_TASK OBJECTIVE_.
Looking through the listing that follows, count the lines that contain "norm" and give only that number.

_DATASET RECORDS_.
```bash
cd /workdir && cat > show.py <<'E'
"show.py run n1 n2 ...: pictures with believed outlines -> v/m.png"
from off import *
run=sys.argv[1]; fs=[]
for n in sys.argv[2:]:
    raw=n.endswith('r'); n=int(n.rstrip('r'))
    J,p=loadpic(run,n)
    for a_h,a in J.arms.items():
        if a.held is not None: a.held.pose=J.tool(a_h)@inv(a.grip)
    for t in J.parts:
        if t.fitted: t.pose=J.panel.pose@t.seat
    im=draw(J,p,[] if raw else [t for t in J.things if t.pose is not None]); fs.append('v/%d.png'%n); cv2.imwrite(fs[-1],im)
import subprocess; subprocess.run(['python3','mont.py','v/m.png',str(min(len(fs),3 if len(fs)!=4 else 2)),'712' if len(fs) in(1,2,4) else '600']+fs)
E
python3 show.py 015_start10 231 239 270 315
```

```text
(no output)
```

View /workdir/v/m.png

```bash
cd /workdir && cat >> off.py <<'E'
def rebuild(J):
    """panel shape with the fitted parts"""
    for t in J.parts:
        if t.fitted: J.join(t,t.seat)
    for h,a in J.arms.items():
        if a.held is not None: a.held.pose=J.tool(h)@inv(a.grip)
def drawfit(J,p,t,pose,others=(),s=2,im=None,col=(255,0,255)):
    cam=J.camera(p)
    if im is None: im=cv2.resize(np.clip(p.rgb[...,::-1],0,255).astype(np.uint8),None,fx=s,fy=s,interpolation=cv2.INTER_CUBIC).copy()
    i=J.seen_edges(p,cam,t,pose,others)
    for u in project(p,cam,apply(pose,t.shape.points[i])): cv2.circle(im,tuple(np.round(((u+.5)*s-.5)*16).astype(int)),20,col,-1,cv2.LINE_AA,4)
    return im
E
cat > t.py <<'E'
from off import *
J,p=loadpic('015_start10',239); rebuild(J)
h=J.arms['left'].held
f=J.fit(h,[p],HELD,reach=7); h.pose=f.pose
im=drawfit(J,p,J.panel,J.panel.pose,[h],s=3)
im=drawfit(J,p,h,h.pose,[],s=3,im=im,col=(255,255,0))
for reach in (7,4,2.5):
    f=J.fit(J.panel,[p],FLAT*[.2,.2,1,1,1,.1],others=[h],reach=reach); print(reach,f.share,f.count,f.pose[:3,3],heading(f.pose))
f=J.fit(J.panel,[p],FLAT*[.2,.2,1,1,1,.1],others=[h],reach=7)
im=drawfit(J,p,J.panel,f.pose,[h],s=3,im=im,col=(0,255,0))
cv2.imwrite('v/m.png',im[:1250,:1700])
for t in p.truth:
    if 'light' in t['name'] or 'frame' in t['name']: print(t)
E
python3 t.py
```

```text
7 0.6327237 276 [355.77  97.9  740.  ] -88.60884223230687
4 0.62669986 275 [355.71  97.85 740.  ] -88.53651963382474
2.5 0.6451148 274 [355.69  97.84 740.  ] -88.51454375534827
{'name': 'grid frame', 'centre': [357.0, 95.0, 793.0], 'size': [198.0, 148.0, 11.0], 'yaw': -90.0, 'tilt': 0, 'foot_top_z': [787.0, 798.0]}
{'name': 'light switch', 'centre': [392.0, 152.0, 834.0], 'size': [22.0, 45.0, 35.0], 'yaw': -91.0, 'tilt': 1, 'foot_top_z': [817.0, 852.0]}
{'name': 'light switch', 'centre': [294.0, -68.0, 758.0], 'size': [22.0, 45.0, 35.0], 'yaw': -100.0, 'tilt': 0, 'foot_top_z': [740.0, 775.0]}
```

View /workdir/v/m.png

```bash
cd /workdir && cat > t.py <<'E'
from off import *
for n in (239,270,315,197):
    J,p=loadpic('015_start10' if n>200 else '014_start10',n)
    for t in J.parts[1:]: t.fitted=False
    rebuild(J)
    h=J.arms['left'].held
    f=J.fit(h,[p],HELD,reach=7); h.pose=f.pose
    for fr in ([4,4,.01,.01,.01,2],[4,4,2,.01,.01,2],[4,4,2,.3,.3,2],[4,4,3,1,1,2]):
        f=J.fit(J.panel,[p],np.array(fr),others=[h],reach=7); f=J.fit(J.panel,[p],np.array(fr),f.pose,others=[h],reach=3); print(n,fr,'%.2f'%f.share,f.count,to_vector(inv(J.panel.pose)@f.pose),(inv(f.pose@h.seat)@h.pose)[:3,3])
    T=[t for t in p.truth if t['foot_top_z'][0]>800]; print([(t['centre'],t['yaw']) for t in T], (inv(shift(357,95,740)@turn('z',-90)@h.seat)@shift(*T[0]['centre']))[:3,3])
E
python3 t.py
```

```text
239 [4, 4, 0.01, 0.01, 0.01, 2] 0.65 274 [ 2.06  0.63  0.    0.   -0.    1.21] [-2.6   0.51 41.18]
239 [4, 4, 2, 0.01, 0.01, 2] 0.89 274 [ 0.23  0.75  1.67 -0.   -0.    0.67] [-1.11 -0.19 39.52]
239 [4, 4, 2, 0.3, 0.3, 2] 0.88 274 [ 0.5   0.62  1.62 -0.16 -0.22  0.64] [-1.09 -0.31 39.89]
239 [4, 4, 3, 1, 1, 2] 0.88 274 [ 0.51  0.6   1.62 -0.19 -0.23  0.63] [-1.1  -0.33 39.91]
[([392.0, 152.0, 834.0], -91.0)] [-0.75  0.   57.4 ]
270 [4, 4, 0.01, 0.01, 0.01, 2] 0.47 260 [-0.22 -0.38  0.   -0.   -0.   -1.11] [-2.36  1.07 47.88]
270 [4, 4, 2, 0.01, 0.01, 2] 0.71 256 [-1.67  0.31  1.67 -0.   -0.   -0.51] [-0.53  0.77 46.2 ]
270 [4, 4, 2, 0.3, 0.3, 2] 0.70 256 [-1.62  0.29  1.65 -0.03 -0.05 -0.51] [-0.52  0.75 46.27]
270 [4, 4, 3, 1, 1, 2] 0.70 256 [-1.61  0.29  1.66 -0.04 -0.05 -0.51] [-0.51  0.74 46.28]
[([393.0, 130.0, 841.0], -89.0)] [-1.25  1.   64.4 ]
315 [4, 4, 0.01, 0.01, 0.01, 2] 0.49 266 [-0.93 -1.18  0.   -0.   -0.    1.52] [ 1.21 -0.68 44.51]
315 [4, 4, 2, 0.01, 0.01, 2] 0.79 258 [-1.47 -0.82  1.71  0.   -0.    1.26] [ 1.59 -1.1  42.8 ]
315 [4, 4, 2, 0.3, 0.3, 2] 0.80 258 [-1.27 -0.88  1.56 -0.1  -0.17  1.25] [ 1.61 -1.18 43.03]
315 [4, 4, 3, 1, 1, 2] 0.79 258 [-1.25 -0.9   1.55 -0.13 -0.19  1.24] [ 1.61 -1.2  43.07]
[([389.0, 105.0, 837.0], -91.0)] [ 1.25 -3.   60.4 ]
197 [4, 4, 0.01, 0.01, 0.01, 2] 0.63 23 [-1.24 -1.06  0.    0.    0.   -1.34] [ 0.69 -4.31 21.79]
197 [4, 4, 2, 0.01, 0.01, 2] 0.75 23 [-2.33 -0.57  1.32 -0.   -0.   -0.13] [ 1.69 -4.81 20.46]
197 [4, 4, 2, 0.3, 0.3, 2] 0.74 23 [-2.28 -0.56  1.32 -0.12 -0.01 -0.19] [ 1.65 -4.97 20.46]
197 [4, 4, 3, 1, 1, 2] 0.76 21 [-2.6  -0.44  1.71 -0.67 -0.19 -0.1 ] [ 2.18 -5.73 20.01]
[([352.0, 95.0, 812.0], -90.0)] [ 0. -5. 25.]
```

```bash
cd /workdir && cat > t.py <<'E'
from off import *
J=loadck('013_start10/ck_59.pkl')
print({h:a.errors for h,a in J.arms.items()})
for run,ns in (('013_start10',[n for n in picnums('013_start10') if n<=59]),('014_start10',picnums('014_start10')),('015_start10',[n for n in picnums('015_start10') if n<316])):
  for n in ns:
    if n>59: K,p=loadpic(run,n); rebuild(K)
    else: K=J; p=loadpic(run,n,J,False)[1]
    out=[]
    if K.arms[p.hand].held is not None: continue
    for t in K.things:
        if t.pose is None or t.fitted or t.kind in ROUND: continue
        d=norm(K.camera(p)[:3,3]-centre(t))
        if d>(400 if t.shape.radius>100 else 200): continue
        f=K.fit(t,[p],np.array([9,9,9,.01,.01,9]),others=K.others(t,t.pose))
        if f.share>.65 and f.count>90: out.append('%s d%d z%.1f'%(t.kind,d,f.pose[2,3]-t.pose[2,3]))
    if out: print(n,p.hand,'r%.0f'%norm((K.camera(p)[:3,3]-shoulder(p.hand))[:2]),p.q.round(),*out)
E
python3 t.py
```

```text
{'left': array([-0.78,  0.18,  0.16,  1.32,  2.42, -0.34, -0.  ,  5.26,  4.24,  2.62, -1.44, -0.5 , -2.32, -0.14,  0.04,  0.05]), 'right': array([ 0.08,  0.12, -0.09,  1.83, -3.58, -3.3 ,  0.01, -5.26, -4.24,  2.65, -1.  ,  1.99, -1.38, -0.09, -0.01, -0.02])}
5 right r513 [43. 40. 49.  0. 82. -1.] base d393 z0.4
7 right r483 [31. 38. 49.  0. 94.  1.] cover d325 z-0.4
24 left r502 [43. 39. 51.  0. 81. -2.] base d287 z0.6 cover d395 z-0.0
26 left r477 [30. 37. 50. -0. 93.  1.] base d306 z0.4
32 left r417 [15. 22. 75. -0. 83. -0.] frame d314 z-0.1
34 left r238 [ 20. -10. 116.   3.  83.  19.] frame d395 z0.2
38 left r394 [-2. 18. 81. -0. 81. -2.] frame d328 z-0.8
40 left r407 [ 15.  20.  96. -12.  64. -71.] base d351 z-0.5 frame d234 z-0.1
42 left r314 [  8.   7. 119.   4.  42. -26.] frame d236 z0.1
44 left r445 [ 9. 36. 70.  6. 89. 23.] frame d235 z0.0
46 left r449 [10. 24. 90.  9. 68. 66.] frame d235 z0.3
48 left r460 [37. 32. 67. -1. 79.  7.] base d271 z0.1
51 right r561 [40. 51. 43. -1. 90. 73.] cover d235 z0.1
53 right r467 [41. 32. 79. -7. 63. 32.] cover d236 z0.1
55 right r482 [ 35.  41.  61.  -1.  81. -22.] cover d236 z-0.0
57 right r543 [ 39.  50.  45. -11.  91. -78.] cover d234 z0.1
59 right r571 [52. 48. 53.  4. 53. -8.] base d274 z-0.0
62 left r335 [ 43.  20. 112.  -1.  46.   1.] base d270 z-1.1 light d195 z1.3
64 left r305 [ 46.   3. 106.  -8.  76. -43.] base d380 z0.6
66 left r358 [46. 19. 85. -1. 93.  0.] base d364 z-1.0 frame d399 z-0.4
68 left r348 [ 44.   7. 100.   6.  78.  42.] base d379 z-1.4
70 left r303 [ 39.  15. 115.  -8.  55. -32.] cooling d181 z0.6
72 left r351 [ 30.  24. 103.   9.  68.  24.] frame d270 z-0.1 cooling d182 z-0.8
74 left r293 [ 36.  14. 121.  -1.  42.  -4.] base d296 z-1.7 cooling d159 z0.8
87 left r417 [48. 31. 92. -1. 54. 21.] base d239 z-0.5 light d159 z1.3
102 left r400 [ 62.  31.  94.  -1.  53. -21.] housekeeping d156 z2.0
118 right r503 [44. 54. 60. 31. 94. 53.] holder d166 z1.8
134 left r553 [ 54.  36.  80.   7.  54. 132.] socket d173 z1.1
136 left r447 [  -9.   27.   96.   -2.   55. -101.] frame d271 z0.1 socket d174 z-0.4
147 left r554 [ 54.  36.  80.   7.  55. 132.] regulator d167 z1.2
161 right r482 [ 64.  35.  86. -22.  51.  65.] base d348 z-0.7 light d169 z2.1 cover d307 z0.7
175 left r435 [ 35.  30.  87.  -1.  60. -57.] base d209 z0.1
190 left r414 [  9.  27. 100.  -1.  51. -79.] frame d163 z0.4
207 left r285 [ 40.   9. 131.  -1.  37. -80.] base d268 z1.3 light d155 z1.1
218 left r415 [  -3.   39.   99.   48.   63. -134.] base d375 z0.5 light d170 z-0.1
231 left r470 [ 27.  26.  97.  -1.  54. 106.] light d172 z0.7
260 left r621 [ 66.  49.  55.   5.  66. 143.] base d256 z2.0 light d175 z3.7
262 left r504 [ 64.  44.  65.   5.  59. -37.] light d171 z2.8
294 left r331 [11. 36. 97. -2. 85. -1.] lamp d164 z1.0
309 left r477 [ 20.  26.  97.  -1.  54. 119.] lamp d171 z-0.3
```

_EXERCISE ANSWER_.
2